MawBroon Sat 30-Dec-17 09:24:58

Some excellent advice here, but it also flags up the danger of being that “needy person” and my fear of it. I always ask if it is a good time when I ring or call on a friend and hope to goodness they are not just being polite when I am assured it is fine. I dread that they might heave a sigh of relief and sigh “Thank goodness” when I go ???

jeanie99 Sat 30-Dec-17 09:46:46

Dropping in and then knowing you and hubby are unwell and not making a quick retreat is not very considerate to say the least.
I am not one for dropping in on people because I myself wouldn't want friends to do that. It is just good manners to find out first if it is convenient.
In addition to this the fact that on your cafe dates she expects you to pay each time is a no no.
What type of person would do this to a friend. She as never considered that you might have money problems.
Next time she turns up just say Oh I'm sorry but we were just getting ready to go out, could you ring next time or text and say goodbye.
Sometimes it's best to let friendships naturally finish she appears to me a very selfish person who only considers her own needs.

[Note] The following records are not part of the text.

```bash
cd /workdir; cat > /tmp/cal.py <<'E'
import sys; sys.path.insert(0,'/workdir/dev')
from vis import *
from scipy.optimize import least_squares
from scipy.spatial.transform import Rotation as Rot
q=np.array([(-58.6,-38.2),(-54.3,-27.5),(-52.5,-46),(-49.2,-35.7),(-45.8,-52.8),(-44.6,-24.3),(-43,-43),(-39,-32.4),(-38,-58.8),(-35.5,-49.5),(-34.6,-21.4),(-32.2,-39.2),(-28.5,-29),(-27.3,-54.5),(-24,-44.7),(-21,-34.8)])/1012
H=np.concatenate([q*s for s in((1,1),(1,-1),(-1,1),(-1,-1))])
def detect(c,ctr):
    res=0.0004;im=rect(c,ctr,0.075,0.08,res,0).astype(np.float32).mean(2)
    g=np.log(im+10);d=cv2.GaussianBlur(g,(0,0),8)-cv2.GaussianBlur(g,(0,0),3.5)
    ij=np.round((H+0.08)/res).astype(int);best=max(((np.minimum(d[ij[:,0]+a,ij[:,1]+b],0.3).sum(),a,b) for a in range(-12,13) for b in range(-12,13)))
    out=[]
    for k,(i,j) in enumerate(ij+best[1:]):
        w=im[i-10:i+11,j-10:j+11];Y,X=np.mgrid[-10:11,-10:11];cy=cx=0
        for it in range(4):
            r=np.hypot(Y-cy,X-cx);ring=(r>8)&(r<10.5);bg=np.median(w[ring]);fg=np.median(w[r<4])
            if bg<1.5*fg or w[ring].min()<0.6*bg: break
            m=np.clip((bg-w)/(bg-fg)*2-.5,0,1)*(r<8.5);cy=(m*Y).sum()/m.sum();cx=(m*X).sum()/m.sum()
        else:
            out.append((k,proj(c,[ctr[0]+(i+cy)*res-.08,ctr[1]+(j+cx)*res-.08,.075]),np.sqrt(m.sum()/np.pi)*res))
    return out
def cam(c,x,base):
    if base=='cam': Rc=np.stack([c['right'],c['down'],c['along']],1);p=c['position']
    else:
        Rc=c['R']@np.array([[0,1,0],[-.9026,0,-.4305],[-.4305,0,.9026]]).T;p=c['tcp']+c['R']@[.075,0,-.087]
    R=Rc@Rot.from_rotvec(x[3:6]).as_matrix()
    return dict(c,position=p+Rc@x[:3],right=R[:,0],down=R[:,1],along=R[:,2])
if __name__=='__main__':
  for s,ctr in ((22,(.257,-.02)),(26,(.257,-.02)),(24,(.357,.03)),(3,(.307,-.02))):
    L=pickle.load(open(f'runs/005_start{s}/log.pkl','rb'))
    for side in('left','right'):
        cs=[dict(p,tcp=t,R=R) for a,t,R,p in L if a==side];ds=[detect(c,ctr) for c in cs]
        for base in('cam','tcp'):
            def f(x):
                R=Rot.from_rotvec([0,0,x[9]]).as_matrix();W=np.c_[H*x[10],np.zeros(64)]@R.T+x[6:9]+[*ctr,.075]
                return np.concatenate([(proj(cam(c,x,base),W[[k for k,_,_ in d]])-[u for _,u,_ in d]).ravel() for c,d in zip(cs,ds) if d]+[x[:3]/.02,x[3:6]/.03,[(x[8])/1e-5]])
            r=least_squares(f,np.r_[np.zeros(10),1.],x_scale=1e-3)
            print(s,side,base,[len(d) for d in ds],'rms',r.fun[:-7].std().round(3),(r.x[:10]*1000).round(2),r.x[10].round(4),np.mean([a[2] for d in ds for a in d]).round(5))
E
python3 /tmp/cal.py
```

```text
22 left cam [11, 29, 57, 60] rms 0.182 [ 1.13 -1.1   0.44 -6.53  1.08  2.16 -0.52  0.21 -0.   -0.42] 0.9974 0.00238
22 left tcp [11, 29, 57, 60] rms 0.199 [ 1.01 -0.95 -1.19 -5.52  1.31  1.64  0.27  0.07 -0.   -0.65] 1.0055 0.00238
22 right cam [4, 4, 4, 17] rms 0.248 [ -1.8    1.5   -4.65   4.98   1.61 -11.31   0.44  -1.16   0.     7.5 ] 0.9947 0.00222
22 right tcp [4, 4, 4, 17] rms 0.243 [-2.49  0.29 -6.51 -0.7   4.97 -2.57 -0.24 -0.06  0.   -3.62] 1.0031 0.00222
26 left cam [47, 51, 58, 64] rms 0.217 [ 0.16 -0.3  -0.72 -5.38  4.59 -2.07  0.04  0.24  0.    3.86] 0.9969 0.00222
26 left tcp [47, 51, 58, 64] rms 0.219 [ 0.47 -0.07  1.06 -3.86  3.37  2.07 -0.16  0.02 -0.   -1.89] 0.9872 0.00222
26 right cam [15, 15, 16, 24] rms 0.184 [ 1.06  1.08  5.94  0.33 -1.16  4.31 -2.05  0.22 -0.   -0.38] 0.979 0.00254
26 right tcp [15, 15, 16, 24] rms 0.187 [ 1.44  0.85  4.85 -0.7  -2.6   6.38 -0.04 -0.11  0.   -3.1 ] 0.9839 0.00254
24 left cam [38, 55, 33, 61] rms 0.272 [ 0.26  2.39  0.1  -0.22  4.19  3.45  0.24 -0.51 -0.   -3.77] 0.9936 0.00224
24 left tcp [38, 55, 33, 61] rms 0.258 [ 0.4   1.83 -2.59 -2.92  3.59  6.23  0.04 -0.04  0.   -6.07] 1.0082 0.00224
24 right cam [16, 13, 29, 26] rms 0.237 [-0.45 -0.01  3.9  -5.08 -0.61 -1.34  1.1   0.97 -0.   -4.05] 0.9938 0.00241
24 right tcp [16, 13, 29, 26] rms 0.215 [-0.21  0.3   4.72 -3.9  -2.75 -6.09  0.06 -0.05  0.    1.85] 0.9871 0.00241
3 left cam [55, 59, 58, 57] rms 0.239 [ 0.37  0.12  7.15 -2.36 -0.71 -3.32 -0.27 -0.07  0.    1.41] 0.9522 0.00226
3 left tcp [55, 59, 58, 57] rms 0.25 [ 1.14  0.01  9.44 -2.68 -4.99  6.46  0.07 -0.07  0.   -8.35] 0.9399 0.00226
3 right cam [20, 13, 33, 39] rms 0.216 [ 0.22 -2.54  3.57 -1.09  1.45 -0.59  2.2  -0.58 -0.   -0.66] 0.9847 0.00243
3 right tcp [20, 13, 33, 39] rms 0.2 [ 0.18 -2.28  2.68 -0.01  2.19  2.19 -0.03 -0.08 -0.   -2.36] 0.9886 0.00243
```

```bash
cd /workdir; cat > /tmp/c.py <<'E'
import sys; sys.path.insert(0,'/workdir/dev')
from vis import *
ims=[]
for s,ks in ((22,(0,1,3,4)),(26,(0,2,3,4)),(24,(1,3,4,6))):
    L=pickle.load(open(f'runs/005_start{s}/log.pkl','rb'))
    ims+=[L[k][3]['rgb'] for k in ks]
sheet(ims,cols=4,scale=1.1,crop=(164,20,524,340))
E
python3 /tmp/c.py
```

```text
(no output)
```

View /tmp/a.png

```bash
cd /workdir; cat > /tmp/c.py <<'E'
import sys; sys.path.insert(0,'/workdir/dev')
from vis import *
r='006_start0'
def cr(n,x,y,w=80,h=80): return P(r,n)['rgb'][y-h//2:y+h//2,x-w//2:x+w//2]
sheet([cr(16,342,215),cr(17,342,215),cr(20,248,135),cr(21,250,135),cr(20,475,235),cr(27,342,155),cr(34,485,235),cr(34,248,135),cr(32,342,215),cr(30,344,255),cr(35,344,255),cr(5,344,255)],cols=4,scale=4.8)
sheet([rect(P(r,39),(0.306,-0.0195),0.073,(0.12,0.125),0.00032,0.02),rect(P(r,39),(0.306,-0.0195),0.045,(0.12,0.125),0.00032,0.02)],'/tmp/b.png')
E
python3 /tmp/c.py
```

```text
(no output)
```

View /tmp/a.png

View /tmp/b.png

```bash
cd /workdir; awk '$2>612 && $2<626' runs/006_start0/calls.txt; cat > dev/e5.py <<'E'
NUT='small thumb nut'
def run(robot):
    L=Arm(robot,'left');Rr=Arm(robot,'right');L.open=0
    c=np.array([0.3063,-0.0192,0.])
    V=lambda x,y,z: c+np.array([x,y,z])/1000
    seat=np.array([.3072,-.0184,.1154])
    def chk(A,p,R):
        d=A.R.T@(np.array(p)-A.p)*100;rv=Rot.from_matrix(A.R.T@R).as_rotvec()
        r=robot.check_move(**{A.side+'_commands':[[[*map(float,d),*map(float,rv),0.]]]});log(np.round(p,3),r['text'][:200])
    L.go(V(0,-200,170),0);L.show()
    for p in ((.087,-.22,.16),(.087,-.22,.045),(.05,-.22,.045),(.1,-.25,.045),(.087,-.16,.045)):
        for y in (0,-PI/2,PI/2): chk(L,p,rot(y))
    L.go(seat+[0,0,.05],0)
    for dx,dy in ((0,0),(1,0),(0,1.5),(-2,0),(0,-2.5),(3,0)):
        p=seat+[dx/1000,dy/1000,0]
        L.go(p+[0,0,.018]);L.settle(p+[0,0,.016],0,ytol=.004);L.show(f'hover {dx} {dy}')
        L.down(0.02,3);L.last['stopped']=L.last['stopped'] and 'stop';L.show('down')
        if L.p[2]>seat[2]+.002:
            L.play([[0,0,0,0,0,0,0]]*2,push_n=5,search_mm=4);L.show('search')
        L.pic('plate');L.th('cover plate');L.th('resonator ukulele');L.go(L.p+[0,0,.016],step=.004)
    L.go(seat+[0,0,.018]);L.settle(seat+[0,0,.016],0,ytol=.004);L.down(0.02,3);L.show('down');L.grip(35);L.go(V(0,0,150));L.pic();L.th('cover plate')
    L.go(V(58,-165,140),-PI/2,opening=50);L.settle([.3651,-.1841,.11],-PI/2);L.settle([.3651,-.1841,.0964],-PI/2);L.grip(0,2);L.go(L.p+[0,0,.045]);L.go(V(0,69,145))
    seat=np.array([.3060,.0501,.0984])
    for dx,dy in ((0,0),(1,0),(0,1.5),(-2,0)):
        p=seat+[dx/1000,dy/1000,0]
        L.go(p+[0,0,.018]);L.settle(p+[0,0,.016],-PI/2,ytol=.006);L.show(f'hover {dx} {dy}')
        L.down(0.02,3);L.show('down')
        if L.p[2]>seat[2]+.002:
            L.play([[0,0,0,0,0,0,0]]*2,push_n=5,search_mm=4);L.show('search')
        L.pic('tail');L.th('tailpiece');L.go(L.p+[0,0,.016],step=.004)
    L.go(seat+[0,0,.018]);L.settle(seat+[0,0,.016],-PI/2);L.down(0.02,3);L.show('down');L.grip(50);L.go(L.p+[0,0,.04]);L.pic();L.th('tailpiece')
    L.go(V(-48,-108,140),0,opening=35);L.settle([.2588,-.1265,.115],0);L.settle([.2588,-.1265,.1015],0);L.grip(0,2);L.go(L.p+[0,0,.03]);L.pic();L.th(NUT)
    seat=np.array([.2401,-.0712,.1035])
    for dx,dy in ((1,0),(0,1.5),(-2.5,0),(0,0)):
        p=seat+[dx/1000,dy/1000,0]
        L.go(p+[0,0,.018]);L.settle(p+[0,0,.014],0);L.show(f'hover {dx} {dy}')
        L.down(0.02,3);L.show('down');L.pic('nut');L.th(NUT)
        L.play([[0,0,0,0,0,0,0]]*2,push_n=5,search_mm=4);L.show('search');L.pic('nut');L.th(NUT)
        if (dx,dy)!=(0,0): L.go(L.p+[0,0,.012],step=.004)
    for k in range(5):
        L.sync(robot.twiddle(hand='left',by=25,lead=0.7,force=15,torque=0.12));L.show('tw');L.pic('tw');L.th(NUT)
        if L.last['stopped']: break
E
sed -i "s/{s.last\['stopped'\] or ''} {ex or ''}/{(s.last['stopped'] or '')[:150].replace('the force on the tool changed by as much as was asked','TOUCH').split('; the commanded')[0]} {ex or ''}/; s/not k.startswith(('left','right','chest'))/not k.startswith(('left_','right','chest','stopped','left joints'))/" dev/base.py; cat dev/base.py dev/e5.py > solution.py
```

jenpax Sat 30-Dec-17 09:47:03

I always drop a chatty text to a friend as a prelude to suggesting a meet up. I never invite myself round but will ask if they fancy meeting for a coffee/lunch/drink and leave it nice and open ended that way either side can make graceful excuses if the time/date suggested is inconvenient

jeanie99 Sat 30-Dec-17 09:51:15

Yogagirl
I would be horrified to think someone had paid so much money for a gift. He clearly thinks your relationship is more than you believe it is.
I would return the gift in question without a moments hesitation.

inishowen Sat 30-Dec-17 12:44:17

Last Christmas our family had just sat down to eat our Christmas dinner. The doorbell went, hubby went to answer, and it was a Russian family he knows. Of course he invited them in, got them drinks etc., The rest of us were in the dining room eating our lovely dinner. Hubby's dinner went cold. We were all a bit cross that anyone would call on Christmas Day without an invitation. I don't know if it's a cultural difference, but we would never call anywhere on christmas Day.

As for your friend, she sounds like a pain in the backside! Keep her at arms length. Yes meet for coffee, and say quite clearly that you are paying half each. Is it possible to ignore the doorbell when she turned up at your house?